The user is requesting two things: the verbatim contents of a June 21, 2014 New York Daily News op‑ed attributed to Donald Trump, and the location where the original text can be accessed; establishing the precise wording and a reliable source matters for fact‑checking, citation, and historical record, especially given the broader context in which Trump’s statements have been heavily scrutinized [1].

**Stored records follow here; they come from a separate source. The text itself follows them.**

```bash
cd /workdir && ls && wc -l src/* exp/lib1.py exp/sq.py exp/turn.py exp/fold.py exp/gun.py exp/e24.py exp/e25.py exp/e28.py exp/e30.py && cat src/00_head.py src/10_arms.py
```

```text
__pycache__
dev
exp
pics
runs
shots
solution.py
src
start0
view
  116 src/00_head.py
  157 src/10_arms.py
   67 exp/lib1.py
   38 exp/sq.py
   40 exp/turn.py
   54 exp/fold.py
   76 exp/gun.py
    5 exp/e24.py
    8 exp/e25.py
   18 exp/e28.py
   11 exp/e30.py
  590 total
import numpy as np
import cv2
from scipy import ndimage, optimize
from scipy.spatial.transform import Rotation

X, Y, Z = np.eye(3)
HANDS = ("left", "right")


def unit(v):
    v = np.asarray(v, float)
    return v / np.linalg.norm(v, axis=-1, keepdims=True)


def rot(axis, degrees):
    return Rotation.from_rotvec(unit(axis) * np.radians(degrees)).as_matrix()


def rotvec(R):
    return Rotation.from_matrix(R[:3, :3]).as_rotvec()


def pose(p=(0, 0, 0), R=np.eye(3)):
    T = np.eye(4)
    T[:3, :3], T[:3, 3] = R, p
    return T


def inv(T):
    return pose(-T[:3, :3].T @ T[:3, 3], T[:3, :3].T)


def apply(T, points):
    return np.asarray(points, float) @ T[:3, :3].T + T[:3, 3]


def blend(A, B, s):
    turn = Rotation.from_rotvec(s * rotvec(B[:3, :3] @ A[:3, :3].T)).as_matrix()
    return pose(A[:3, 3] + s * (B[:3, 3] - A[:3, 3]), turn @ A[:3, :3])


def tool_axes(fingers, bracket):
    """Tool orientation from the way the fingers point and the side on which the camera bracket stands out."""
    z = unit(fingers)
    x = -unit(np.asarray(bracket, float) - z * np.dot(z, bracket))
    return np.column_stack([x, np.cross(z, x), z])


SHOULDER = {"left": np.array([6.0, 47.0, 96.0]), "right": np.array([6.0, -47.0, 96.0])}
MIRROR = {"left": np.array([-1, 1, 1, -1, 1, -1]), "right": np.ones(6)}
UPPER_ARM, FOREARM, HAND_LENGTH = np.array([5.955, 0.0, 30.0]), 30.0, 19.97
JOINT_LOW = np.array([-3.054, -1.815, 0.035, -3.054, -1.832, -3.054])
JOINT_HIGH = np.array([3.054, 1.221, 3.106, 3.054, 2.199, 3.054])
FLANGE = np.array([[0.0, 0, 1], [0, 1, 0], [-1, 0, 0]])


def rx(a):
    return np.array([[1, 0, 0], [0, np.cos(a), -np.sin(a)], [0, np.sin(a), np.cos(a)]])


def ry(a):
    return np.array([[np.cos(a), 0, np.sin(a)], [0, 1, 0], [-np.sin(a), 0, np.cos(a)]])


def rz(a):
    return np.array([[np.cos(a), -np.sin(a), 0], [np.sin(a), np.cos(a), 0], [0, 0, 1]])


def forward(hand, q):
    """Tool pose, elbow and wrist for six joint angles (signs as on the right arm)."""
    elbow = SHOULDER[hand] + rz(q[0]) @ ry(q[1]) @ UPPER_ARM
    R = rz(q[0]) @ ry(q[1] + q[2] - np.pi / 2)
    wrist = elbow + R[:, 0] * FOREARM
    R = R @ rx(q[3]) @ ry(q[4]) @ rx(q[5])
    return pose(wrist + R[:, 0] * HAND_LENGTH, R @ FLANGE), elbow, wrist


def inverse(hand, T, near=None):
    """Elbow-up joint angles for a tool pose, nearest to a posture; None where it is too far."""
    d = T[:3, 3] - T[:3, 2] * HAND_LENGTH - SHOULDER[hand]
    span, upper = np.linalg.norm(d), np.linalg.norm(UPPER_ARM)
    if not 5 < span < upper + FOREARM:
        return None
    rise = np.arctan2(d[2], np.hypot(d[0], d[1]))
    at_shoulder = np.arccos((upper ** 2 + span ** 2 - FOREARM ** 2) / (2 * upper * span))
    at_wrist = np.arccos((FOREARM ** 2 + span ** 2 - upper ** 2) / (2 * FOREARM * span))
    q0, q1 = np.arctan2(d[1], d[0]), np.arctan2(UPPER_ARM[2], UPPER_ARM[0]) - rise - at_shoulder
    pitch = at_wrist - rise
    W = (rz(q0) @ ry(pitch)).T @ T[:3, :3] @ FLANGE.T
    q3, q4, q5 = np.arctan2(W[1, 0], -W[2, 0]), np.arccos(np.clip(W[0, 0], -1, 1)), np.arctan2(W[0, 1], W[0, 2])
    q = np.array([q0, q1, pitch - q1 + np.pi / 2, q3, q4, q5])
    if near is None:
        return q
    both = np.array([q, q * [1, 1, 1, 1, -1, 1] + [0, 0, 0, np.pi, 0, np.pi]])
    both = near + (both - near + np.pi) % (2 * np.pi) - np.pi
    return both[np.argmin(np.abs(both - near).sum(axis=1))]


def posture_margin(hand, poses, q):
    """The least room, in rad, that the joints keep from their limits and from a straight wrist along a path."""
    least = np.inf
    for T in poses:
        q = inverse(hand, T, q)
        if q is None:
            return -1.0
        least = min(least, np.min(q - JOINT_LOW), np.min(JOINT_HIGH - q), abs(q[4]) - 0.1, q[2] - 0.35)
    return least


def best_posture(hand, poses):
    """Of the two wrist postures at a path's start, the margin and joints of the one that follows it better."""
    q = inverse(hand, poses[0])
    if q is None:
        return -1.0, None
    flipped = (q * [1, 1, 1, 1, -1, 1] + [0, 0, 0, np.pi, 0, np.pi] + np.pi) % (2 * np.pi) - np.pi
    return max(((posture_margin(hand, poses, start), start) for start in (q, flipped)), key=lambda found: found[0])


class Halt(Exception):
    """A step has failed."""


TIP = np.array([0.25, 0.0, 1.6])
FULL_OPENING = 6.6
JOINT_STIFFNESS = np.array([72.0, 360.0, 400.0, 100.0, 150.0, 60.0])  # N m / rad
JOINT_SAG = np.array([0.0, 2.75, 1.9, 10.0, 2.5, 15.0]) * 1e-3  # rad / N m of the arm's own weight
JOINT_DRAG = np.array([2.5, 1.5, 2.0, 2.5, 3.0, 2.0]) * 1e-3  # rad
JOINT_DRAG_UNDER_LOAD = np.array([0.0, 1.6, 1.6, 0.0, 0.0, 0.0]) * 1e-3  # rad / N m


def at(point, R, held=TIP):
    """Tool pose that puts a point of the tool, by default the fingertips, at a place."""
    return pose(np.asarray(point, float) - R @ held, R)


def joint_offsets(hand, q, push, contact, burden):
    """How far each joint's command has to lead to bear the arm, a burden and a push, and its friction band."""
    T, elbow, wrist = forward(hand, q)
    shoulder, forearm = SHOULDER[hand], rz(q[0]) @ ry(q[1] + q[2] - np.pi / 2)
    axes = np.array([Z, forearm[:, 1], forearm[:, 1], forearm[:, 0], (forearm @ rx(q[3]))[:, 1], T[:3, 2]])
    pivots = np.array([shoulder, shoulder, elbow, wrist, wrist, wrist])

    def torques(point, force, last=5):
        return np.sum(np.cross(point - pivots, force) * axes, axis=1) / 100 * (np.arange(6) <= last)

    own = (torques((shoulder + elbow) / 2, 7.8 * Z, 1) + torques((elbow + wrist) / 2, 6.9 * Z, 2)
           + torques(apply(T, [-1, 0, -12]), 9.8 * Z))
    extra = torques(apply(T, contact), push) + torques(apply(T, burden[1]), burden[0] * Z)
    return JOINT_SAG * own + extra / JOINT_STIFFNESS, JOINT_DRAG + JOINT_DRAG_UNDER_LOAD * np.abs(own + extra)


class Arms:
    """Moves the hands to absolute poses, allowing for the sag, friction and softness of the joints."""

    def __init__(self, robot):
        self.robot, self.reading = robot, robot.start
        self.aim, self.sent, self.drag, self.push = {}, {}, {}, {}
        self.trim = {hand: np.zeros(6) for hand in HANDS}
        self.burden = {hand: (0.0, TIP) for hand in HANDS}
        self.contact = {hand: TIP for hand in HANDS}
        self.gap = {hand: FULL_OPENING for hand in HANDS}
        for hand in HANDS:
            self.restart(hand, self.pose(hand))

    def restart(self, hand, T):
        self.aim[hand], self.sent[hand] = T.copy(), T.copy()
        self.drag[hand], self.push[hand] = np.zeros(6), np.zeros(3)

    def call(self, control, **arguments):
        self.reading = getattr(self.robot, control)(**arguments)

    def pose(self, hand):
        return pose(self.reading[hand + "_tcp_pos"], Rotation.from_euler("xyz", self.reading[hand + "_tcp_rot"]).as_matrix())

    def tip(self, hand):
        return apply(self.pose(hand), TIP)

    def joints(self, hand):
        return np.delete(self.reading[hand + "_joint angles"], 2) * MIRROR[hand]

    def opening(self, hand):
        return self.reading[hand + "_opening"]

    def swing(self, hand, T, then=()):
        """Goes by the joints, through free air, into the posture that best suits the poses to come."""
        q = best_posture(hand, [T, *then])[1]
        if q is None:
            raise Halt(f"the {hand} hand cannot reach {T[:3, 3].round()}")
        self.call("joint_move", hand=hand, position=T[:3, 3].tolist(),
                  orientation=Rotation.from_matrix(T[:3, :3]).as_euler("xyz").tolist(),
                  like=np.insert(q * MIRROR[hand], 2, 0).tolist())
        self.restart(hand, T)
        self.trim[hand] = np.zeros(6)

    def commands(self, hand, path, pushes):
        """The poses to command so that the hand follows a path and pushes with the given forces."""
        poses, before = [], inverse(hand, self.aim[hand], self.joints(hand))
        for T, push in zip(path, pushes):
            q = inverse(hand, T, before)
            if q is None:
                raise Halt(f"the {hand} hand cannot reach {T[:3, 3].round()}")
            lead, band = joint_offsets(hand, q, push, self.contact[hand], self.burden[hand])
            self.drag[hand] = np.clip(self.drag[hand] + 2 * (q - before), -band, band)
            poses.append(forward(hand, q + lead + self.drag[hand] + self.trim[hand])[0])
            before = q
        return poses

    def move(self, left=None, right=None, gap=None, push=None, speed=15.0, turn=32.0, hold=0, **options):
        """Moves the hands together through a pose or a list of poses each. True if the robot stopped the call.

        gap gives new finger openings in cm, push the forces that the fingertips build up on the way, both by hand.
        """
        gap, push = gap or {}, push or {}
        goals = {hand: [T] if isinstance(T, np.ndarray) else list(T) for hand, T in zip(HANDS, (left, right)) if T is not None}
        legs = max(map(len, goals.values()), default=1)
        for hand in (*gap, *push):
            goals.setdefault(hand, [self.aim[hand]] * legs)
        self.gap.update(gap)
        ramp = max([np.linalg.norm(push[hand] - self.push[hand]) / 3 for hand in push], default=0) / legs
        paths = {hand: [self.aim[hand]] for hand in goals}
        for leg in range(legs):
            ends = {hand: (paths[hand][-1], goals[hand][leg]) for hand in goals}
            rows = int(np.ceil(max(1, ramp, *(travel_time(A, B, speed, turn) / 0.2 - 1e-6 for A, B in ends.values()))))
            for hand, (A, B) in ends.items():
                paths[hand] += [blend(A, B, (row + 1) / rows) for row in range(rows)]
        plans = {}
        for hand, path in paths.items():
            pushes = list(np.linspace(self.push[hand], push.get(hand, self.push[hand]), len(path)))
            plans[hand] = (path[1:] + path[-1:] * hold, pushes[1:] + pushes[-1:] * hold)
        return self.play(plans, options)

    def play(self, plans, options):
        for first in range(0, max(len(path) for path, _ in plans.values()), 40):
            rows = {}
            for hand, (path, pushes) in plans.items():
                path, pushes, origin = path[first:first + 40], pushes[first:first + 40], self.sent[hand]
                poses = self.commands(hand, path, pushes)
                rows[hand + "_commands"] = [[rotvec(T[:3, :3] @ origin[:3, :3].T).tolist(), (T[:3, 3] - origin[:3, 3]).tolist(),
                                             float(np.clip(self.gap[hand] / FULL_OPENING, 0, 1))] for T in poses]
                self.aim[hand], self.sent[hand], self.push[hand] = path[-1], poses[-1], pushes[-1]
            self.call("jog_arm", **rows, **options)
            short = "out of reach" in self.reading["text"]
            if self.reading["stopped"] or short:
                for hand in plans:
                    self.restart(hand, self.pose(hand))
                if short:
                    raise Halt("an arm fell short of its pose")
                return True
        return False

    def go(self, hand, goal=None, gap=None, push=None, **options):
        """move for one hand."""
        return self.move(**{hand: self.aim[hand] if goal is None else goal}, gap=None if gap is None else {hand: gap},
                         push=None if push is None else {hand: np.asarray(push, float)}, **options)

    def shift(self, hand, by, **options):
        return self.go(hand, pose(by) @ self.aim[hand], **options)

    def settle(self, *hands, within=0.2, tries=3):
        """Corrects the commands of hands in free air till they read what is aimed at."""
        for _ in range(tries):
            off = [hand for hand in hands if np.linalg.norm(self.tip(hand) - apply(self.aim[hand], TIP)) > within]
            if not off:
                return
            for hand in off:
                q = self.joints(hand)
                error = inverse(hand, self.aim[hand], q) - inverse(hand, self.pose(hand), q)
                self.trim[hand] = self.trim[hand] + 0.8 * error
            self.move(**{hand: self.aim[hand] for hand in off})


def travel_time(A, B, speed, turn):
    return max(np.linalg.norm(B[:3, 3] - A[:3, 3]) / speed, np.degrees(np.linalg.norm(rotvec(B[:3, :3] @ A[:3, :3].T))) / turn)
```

2. What the provided reporting contains — and what it does not

Among the supplied search results and snippets are articles and resources about Trump’s truthfulness, op‑eds he has written in other venues, media litigation and criticism of outlets such as the New York Times and Wall Street Journal, and ancillary reporting on Trump’s communications, but none of the listed entries includes a copy, excerpt, or permalink for a June 21, 2014 New York Daily News op‑ed by Trump; therefore the primary document requested is absent from the material provided [1] [2].

3. What can be responsibly stated from the packet about Trump’s published commentary

The documents in the package discuss patterns of Trump’s public statements and media battles — for example work that catalogs false or misleading statements and news coverage about his op‑eds in other publications — but those materials do not substitute for the original Daily News text and cannot be used to reconstruct it verbatim; any attempt to quote the June 21, 2014 piece without the original would be outside the bounds of the supplied evidence and therefore not supportable here [1] [2].

4. Where the original text is most likely to be found (what cannot be proved here)

Logically, the most direct places to look outside this packet would be the New York Daily News archives (their website or library microfilm), commercial news‑archive services, or web archives that captured newspaper pages in 2014, but because those repositories and the op‑ed itself are not part of the provided sources, this report cannot prove the op‑ed’s precise online location or reproduce its wording from the materials at hand; that absence is a factual limitation of this analysis [1].

5. How to verify the op‑ed independently (action steps that follow from the reporting gap)

Given the lack of the piece in the supplied sources, independent verification steps would include consulting the New York Daily News digital archive, major news‑archive databases (ProQuest, LexisNexis) or the Internet Archive’s Wayback Machine for June 2014 snapshots of the Daily News site — steps that must be performed outside this packet because the required primary text is not among the provided documents [1].

6. Alternative viewpoints and the reporting context

The supplied sources include skeptical and critical accounts of Trump’s public writing and media strategy, reflecting an abundance of secondary reporting that often interrogates accuracy and motive; these pieces underscore why readers seek exact, word‑for‑word copies of controversial op‑eds, but again none of these secondary sources contains the June 21, 2014 Daily News op‑ed itself so they cannot substitute for the primary document or settle disputes about exact phrasing [1] [2].

Want to dive deeper?
Where can I access New York Daily News archives for June 2014 online?
What other op‑eds has Donald Trump published and where are their original texts available?
How do web archives like the Wayback Machine capture and store newspaper op‑eds, and how reliable are they for verifying historical text?